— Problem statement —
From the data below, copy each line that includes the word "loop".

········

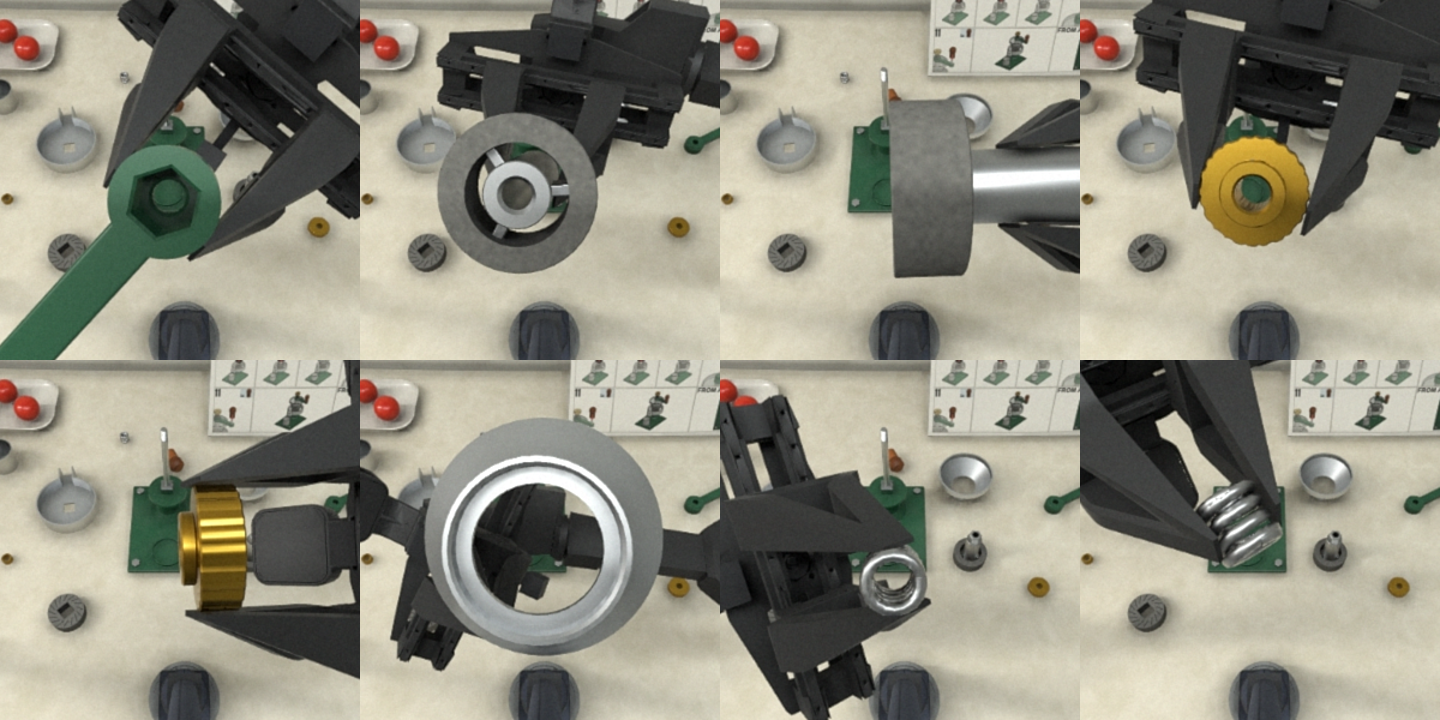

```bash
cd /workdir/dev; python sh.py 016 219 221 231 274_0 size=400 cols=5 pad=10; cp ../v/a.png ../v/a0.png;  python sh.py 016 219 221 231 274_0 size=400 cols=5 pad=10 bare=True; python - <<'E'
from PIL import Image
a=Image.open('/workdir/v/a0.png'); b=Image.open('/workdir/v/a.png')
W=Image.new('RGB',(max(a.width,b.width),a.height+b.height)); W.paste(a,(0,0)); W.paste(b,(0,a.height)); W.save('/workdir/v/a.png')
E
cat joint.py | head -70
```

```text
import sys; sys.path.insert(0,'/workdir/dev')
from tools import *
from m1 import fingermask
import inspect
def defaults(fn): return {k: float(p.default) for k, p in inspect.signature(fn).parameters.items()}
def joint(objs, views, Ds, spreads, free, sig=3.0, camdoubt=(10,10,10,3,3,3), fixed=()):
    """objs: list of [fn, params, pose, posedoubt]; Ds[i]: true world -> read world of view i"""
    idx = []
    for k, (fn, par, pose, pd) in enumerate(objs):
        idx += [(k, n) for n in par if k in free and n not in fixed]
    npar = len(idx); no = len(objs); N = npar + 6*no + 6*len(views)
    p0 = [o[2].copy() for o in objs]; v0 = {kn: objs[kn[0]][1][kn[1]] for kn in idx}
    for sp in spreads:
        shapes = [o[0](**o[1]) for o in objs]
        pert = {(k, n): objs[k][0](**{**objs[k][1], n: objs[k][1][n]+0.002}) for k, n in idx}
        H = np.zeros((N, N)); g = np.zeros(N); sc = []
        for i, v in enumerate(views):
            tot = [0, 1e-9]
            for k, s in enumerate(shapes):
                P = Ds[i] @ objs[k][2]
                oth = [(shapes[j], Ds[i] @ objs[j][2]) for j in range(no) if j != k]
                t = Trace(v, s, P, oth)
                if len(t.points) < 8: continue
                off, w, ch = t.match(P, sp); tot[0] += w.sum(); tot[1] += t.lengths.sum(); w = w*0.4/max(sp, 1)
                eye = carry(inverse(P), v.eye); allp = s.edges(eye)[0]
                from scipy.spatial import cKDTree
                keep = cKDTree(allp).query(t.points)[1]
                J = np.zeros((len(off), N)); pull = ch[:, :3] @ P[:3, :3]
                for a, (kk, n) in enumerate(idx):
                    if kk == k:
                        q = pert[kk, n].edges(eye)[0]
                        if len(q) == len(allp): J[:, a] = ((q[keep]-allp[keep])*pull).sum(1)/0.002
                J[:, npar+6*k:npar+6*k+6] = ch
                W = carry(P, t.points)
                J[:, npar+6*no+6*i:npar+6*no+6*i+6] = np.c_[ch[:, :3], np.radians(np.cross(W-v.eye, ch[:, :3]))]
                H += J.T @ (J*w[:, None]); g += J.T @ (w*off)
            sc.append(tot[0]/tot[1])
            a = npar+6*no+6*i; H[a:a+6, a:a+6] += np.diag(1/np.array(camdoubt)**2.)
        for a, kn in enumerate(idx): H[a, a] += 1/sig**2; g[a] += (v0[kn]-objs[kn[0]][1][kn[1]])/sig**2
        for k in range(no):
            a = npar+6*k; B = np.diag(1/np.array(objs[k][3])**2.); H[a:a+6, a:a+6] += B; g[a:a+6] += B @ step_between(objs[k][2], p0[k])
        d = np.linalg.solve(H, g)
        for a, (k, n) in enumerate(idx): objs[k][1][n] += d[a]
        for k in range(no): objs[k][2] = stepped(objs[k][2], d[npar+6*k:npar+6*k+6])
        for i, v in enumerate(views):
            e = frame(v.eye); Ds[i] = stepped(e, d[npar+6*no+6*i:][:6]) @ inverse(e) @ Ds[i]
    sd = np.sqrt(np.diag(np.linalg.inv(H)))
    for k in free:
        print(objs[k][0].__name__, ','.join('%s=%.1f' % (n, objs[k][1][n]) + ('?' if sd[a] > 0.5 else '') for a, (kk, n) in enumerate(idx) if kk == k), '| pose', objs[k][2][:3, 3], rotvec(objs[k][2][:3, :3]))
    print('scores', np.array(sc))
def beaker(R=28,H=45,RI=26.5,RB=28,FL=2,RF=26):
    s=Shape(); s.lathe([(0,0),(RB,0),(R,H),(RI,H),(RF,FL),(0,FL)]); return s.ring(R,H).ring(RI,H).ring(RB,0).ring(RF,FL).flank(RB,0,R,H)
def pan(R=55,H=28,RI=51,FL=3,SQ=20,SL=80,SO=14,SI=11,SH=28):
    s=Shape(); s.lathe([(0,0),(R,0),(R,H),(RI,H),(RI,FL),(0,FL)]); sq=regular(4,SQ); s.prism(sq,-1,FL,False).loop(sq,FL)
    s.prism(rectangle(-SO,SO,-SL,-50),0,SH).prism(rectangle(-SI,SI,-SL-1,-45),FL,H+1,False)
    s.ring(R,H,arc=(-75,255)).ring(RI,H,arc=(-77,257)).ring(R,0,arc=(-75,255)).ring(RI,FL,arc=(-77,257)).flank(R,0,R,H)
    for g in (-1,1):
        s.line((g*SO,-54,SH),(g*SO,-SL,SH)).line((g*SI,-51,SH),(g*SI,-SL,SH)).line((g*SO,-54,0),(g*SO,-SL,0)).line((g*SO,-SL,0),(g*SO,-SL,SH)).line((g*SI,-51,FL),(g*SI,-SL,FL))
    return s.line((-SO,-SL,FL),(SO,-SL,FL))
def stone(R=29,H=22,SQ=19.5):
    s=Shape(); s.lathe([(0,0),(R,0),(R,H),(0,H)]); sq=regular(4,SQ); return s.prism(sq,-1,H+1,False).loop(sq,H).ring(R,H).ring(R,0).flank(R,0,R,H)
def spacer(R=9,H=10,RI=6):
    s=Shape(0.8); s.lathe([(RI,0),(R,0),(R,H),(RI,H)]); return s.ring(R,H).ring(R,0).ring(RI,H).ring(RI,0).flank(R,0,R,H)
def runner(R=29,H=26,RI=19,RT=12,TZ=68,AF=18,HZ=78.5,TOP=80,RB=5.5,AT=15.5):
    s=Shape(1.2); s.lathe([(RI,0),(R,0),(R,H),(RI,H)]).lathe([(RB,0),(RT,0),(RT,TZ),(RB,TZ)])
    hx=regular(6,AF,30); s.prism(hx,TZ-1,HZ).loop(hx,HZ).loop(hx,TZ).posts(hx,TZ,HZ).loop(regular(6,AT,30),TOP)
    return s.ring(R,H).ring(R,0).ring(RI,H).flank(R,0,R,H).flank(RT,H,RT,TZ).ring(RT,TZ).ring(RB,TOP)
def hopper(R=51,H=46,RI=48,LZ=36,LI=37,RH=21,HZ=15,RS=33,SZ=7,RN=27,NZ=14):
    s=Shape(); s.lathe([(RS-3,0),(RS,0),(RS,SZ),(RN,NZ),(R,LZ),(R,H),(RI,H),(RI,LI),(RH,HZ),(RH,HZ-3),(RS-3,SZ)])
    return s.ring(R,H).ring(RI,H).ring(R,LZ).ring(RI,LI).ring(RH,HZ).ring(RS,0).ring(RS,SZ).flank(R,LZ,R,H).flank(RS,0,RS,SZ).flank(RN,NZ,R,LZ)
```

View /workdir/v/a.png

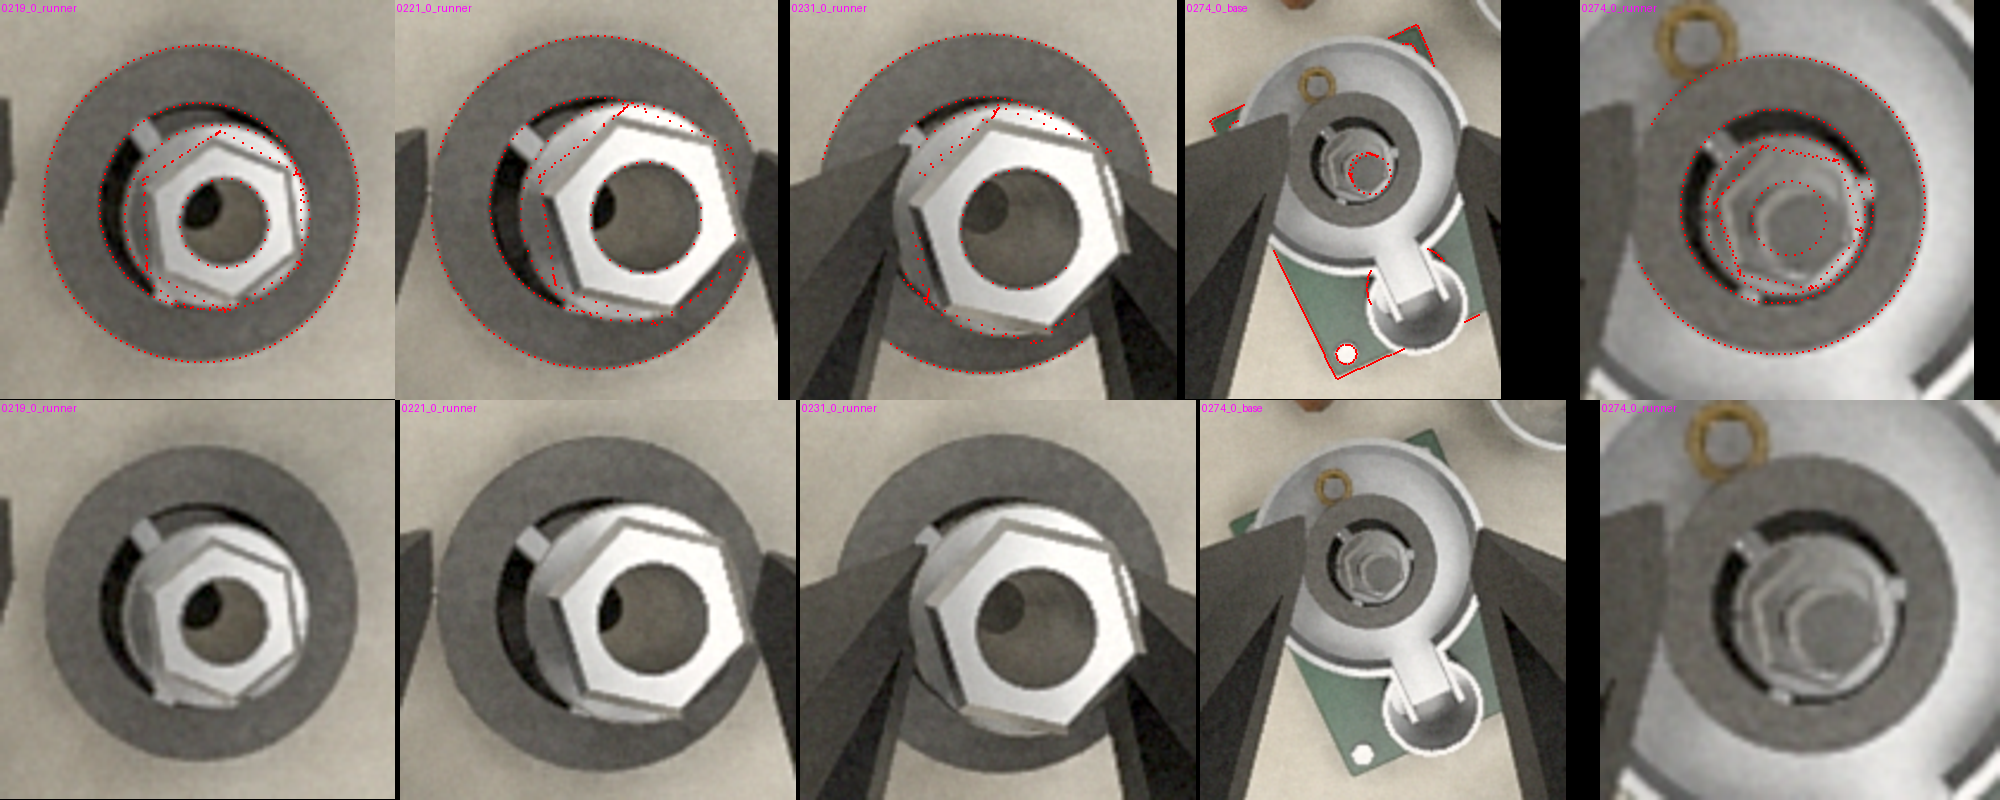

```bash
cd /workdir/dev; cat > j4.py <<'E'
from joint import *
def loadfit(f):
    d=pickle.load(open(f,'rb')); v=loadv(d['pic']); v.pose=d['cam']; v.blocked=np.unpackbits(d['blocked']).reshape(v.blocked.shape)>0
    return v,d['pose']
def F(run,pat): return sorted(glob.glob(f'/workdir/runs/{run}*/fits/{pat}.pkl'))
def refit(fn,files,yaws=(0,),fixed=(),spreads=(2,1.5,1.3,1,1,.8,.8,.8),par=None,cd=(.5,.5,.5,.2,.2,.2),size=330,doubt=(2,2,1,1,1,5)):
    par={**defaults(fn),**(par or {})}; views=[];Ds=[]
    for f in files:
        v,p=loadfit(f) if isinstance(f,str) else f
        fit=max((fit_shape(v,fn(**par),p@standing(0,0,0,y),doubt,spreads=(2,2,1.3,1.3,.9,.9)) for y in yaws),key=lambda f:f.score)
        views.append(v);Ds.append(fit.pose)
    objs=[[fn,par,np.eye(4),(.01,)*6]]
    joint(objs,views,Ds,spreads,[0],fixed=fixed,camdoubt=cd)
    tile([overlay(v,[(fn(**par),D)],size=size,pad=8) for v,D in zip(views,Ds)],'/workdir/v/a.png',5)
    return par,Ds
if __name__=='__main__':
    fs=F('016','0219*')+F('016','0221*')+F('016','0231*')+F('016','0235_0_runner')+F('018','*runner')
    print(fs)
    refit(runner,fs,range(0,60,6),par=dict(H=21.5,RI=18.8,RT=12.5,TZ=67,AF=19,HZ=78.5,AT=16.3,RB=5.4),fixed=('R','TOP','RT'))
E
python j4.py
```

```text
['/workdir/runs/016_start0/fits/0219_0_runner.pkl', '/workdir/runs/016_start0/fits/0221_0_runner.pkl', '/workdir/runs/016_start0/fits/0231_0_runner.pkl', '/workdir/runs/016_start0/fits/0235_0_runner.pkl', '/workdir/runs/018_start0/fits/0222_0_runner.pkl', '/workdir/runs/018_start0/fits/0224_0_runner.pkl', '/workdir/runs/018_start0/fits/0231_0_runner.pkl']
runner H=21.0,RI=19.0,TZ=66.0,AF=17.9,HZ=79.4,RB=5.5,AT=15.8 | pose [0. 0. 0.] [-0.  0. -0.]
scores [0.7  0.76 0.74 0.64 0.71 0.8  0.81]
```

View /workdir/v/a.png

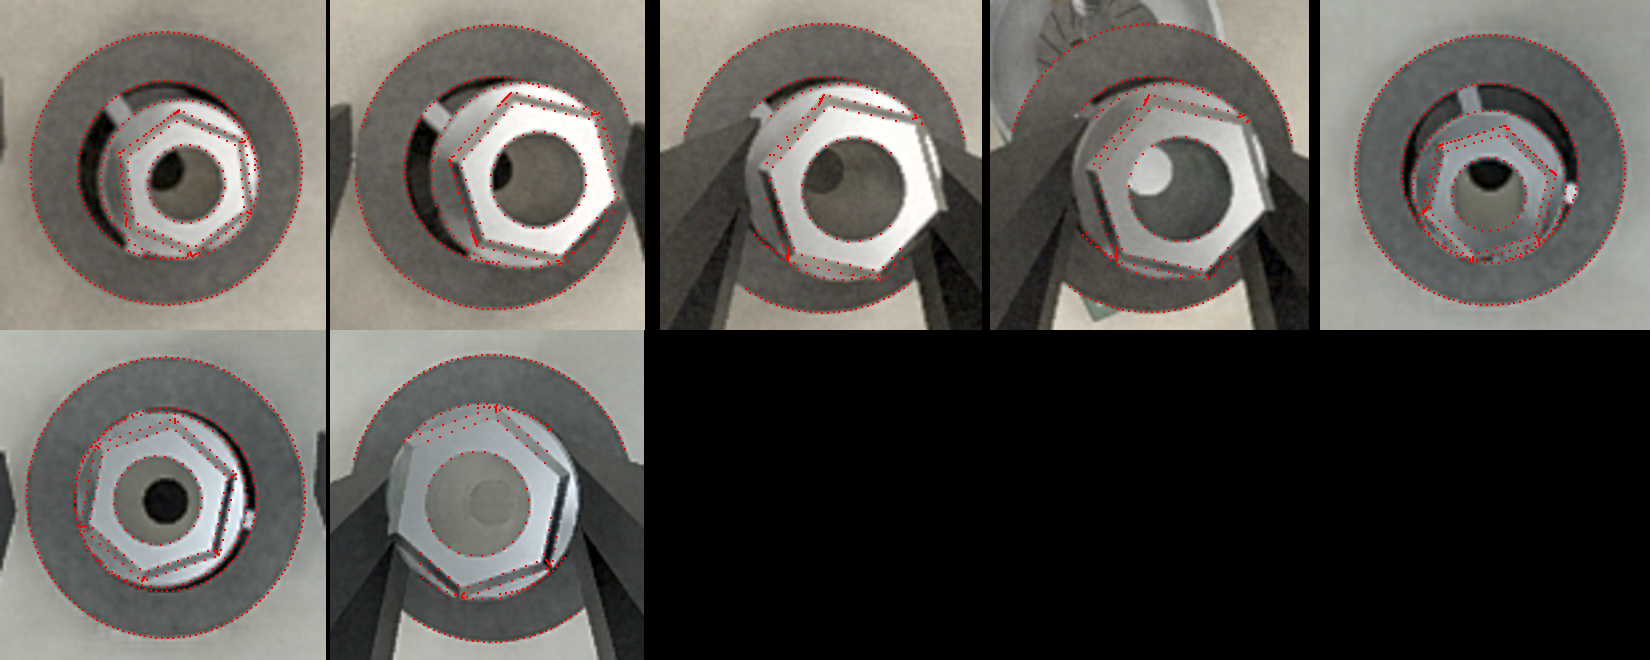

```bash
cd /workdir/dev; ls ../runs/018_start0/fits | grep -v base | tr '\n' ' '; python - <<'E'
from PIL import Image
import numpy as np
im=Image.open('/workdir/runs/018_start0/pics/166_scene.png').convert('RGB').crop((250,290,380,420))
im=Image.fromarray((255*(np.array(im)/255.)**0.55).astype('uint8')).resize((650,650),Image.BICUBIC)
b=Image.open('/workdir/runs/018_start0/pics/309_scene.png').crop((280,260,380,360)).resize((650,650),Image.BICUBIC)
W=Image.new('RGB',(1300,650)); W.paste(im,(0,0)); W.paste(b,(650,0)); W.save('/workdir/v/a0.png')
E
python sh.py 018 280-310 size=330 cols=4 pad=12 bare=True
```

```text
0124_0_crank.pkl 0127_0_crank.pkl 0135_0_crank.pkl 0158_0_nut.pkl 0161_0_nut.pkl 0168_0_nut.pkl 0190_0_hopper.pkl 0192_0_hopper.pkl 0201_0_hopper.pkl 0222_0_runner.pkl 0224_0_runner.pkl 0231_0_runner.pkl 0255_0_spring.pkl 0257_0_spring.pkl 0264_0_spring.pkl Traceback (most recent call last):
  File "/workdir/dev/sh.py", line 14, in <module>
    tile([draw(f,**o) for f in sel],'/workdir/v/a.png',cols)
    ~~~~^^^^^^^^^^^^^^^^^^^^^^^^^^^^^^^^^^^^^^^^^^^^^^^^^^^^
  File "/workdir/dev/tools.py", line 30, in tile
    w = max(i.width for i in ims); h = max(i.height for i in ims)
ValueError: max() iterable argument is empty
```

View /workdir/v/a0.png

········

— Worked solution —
    s=Shape(); s.lathe([(0,0),(R,0),(R,H),(RI,H),(RI,FL),(0,FL)]); sq=regular(4,SQ); s.prism(sq,-1,FL,False).loop(sq,FL)
    s=Shape(); s.lathe([(0,0),(R,0),(R,H),(0,H)]); sq=regular(4,SQ); return s.prism(sq,-1,H+1,False).loop(sq,H).ring(R,H).ring(R,0).flank(R,0,R,H)
    hx=regular(6,AF,30); s.prism(hx,TZ-1,HZ).loop(hx,HZ).loop(hx,TZ).posts(hx,TZ,HZ).loop(regular(6,AT,30),TOP)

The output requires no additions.